A Path Forward for Vehicle Electrification?
It’s been a rough few months for vehicle electrification efforts in the United States. While Congress swaps proposals to eliminate federal electric vehicle purchase, manufacturing, and charging incentives in order to “pay for” massive tax cuts for the wealthy, President Trump last week signed a Congressional Review Act resolution that claims to eliminate California’s nation-leading zero-emission vehicle standards (a move that, as Ann Carlson noted last month, is both obviously illegal and possibly unstoppable). Those standards had been adopted in a dozen states and were the clearest path remaining to a clean vehicle fleet in the US after the Administration announced plans to abandon federal fuel economy and vehicle emissions reduction mandates.
A new analysis from Bloomberg suggests that these steps will significantly slow the US electrification transition–under the existing federal and state EV policies, Bloomberg projected EVs would constitute nearly 50% of all automobile sales in 2030; with the changes threatened by Trump and Congress, this number drops to 27%. (The analysis anticipates healthier–though still inadequate from a climate perspective–progress around the rest of the globe, and highlights the United States’ steadily shrinking role as a market and policy leader.)

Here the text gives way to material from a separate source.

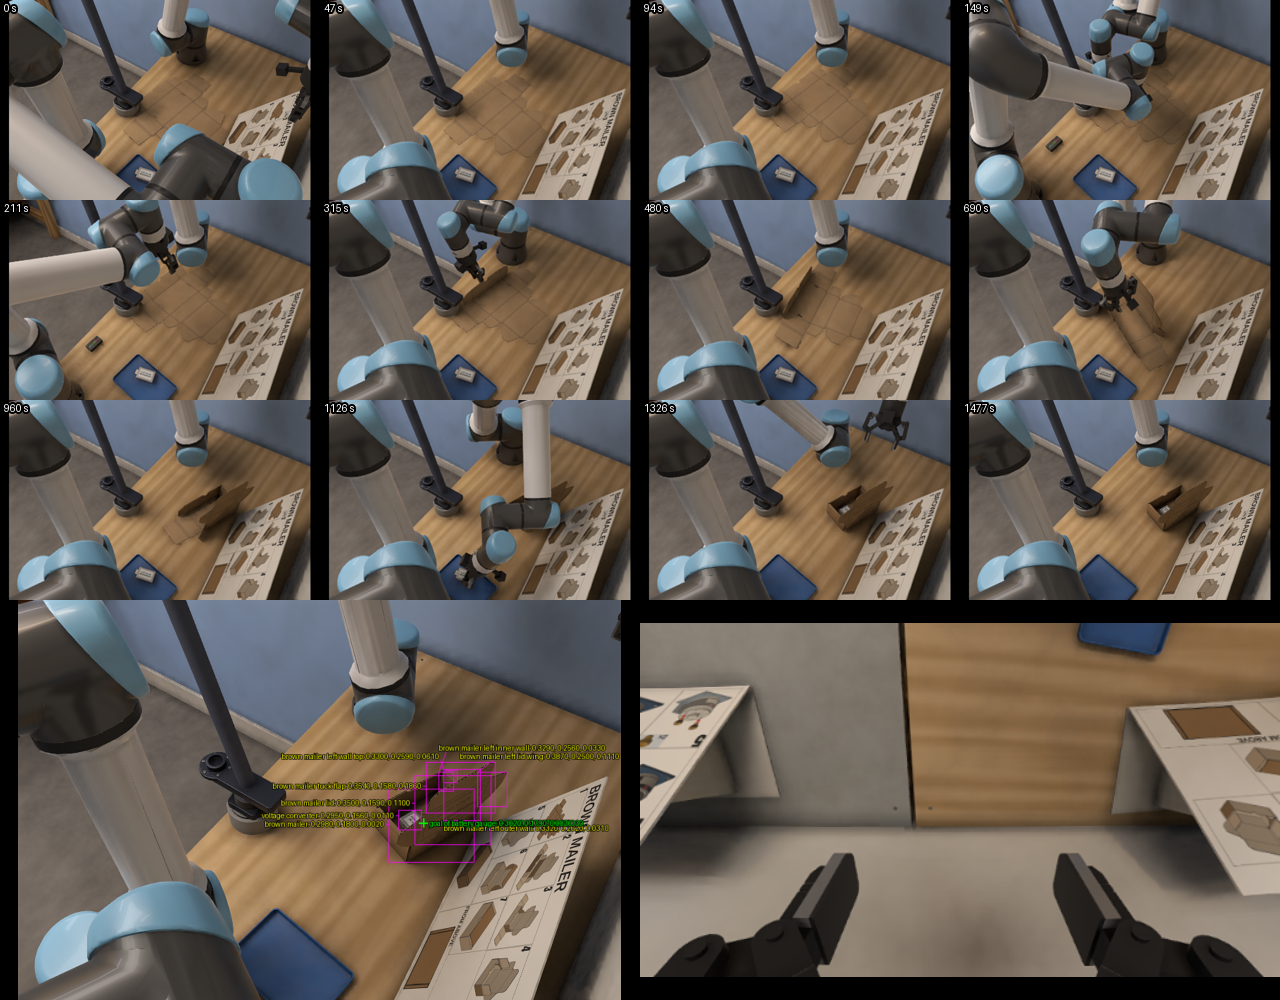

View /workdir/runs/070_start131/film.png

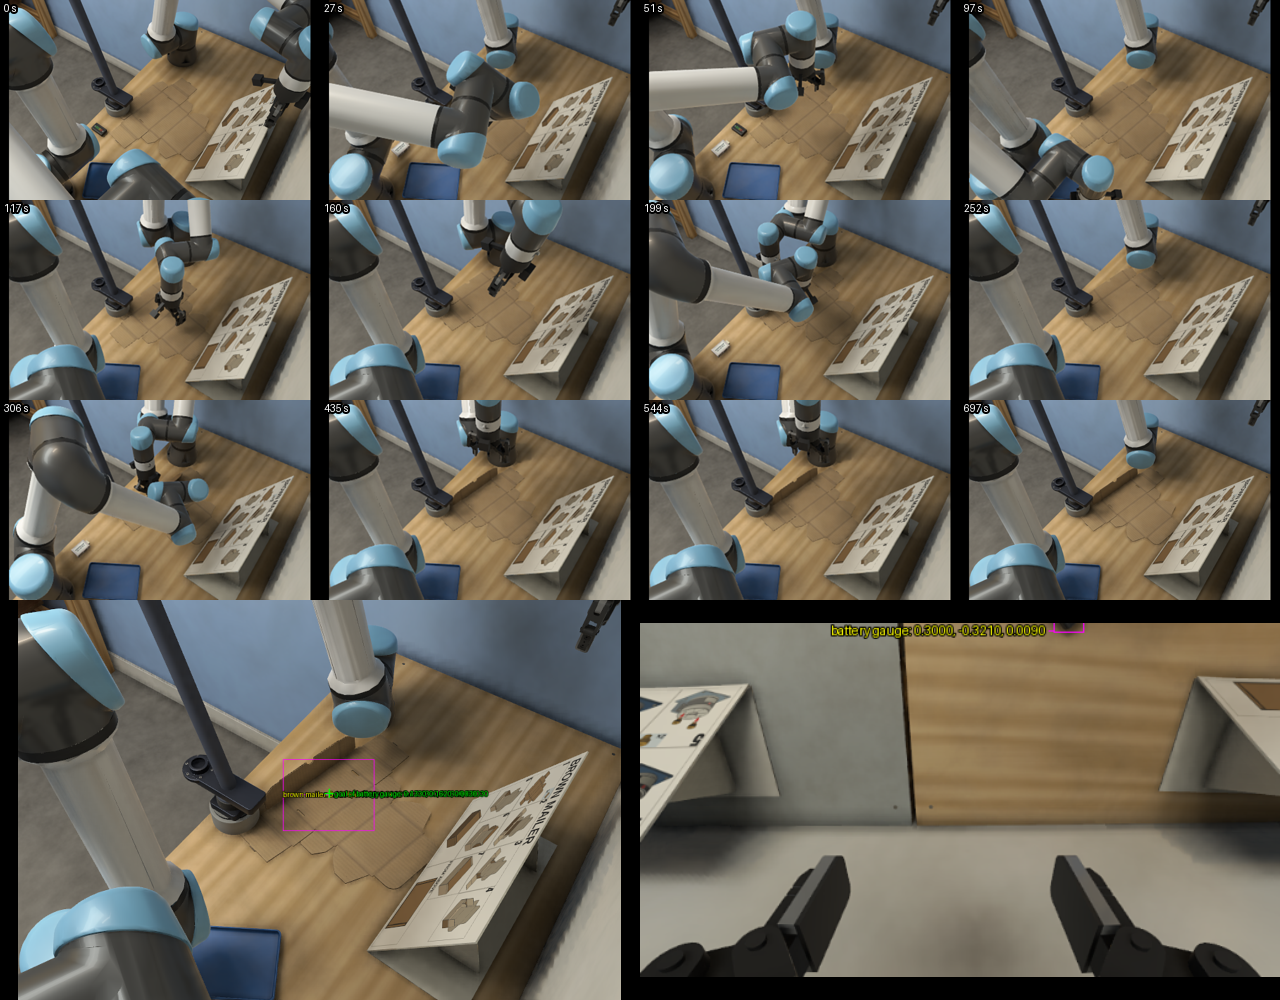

In a country that sells around 15 million new vehicles every year, this means millions more fossil-fuel powered vehicles on the road, and millions more tons of carbon dioxide emitted to the atmosphere and hundreds of thousands more tons of cancer- and asthma-causing pollutants swirling in our communities, every year, for the decades-long life of those vehicles.
This is deeply distressing. It also offers important perspective–admittedly sometimes hard to maintain–in the long debate over the transition from fossil fueled to electrified transportation. Cutting vehicle emissions that harm our lungs and the climate is worth pursuing, even if the most ambitious targets and policies are blocked. And new research shows that adding advanced EVs to our electric grid can provide vital reliability benefits and generate statewide savings. Advocates are increasingly looking to the relationship between EVs and renewable electricity-powered grids, fuel supply security, and indirect source regulation as paths forward to securing the environmental, public health, and economic gains of electrification.
Californians currently buy about one quarter zero-emission vehicles; even if antagonistic forces prevent state leaders from achieving a complete electrification transition by 2035 as envisioned, significant increases between 25 percent and 100 percent are still achievable. Every incremental gain that can be achieved along the way remains worthy. In response to Trump’s signing of the CRA resolution last week, Governor Newsom issued an executive order directing state agencies to examine new pathways to achieve the state’s goals. Let’s hope they embrace the full scope of benefits that electrification provides.